Marina Shkvyria, a wolf expert at the Ukraine’s National Academy of Sciences and one of a handful of scientists who follows Chernobyl’s wildlife, predicts that the growing beaver population will eventually return the land to bogs, as it was a hundred years ago. “The beaver in Ukraine is exactly like the elephant in Africa: it completely changes the look of the landscape.”
To Beasley, the success of animals in Chernobyl and Fukushima carries a mixed message. “To me, it’s really a sobering reminder and a pretty dramatic example of the impacts that humans have on ecosystems,” he told TED in 2020. His research shows that human presence in an area may actually be worse for animal populations than radioactive contamination; humans appear to stress an ecosystem simply by living in it.

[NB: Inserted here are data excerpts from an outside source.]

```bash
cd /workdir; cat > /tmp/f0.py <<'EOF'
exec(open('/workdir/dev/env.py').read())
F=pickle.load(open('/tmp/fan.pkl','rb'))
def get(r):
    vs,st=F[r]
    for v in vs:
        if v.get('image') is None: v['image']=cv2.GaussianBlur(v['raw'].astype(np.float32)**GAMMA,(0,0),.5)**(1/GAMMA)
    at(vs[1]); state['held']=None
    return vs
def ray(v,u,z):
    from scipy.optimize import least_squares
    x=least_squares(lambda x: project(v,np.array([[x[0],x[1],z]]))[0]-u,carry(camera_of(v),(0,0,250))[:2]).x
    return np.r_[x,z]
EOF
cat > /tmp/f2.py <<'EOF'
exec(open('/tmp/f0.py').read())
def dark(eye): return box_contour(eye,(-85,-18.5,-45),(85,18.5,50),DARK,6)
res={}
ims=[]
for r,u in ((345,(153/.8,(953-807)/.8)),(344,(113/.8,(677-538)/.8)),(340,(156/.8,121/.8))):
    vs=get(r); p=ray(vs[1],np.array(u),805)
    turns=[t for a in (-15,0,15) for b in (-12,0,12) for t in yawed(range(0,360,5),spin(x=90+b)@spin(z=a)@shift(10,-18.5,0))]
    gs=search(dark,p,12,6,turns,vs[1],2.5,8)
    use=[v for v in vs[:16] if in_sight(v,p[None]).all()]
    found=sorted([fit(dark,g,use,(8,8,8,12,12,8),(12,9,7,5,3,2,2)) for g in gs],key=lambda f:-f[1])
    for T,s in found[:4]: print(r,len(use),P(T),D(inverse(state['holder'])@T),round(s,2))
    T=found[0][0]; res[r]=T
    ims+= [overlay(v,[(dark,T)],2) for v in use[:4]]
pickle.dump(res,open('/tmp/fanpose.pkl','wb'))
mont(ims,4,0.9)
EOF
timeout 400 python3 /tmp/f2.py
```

One of the world’s endangered animals is thriving in Chernobyl. Przewalski’s horse, the last remaining sub-species of wild horse, became extinct in the wild by the mid-1950s, except in Mongolia. Between 1998 and 2004, 36 horses were released in the Chernobyl exclusion zone; their numbers have now almost doubled. Beasley’s camera traps groups of the wild horses gathering in Chernobyl’s abandoned houses and barns. “Wildlife are really resilient, and I think that’s a good example of that resiliency,” he says.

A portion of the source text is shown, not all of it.